По дороге к дому они остановились возле магазина и запаслись продуктами на неделю. Бюджет Терояна начинал давать заметные трещины, и он подумал, что вскоре одной его пенсии может уже и не хватить на двоих. Хорошо еще, что оставалось несколько тысяч долларов в банке. Но потом, когда все закончится, надо будет подыскивать какую-нибудь работу. Можно устроиться преподавателем в Военно-медицинскую Академию, связи есть. «Когда все закончится…», — поймал он себя на мысли. Что закончится, когда, для кого? Для Глории, для него? Почему он решил, с такой чисто мужской эгоцентричностью, что, поправившись, обретя память, вспомнив своих родных и близких, она останется жить у него? Как бы они ни привыкли за это время друг к другу. Возможно, у нее действительно существует где-то муж, или жених, или просто верный друг, которого она до сих пор любила, а может быть, и продолжает неосознанно любить, и который ждет ее, ищет, мучается? «Ты слишком самоуверен, — сказал себе Тероян. — Что за глупые мечты тобой овладели?» Он нахмурился, крепче сжимая руль и чувствуя, как девушка испытующе смотрит на него, словно угадывает его мысли.

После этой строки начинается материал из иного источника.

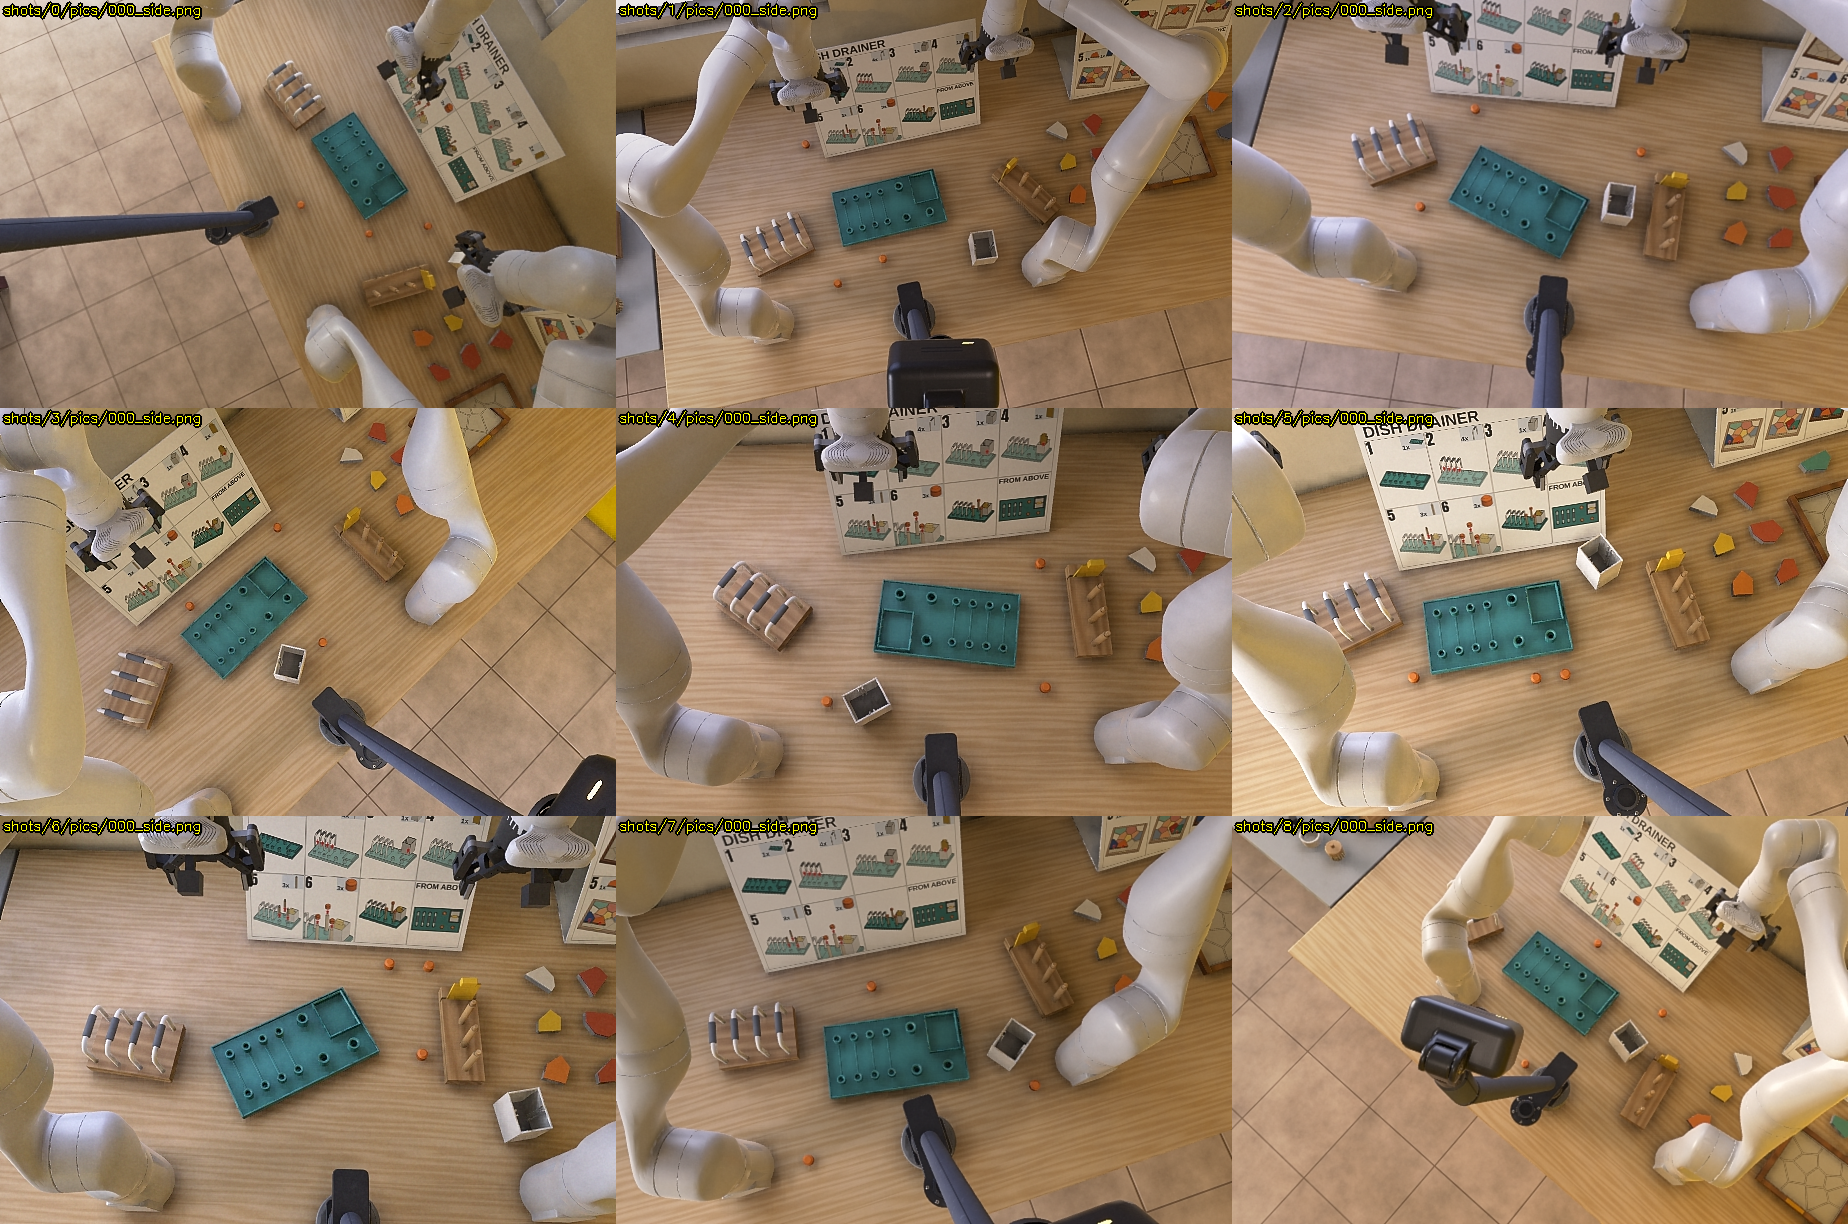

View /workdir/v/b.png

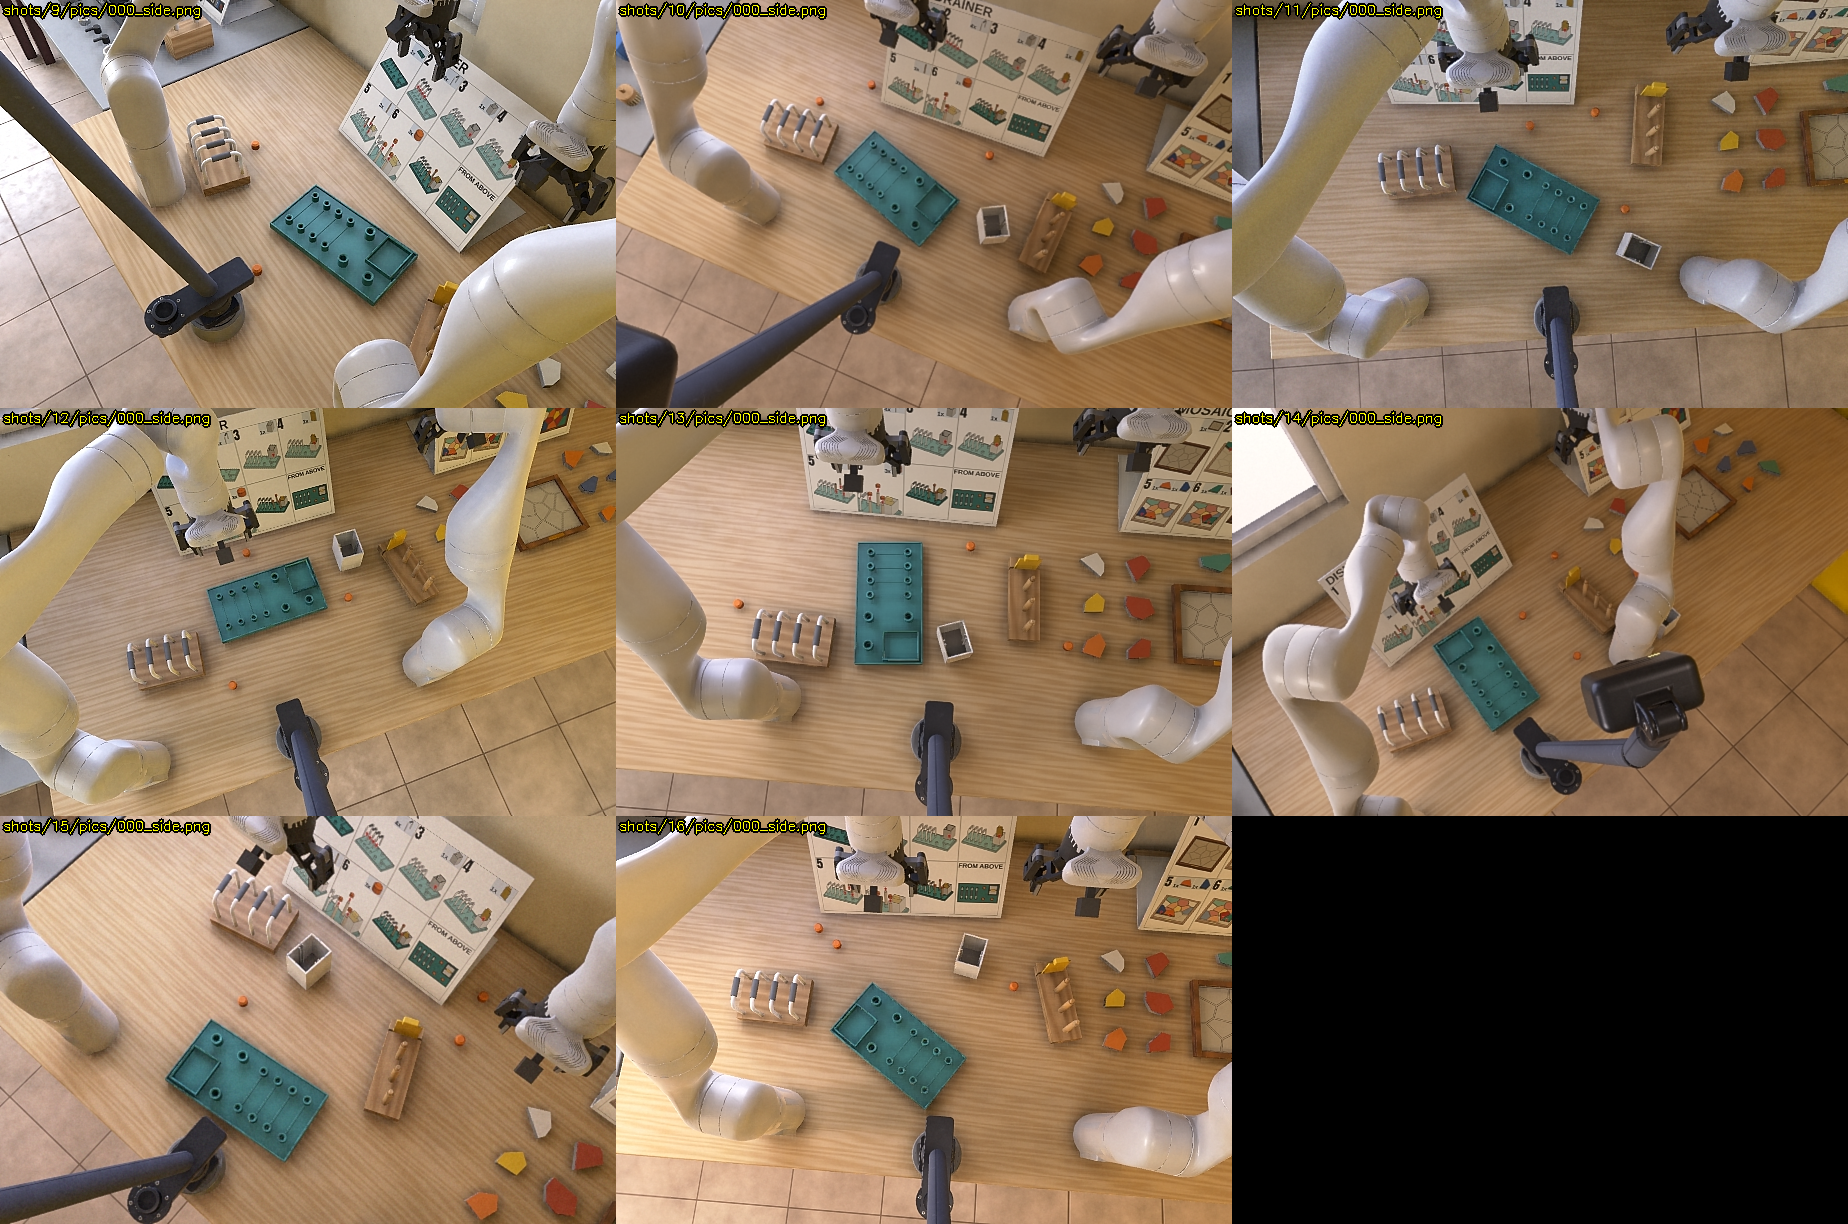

В квартире перед дверью ожидал сюрприз. Уходя, Тероян на всякий случай установил маленькую ловушку — закрепил нитку между дверной ручкой и коробкой, сейчас она валялась на полу.
— Побудьте пока здесь, — предупредил Глорию Тероян. — В случае чего бегите вниз.
Сам он осторожно вставил ключ в замочную скважину и тихо отворил дверь. Вторая ловушка — шелковая зеленая нить на зеленом же паласе оказалась нетронутой. Она так и лежала, вытянутая в струнку, словно докладывала об охране объекта без происшествий. Если кто-то и пытался открыть дверь, то сделать этого снова не смог. Но Тероян все же медленно прошелся по всем комнатам, заглянул в ванную, на кухню. В коридоре он столкнулся с Глорией.
— Я же велел вам оставаться на лестничной клетке, — сердито сказал он. — Что же вы такая упрямая и непослушная!
— А вдруг бы вам потребовалась моя помощь? — возразила девушка.
— И вы решили сложить голову вместе со мной.
— А зачем она будет мне нужна, если я останусь одна?
— С вами невозможно спорить, — Тероян отвернулся, потому что она не отпускала его из своего взгляда. Он чувствовал, что не может долго сердиться на нее, не в силах, девушка стала частью его жизни, и они вместе шли по одной дороге. Надолго ли, до какой развилки?
— Я приготовлю что-нибудь, — услышал он голос Глории. Оставшись один, Тероян позвонил Шелешеву и уточнил место и время встречи. Потом он обернулся на звук шагов и увидел Глорию. Что-то произошло. Она смотрела на него, а глаза ее, чудесные синие глаза были полны слез. И две влажные бороздки пролегли по щекам.
— Боже мой! — произнес Тероян, поднимаясь. — Что еще случилось?
Он подошел к ней и неловко обнял за плечи, стараясь успокоить. Взгляды их встретились.
— Лук, — улыбнулась девушка. — Это всего-навсего несчастный лук, который я резала.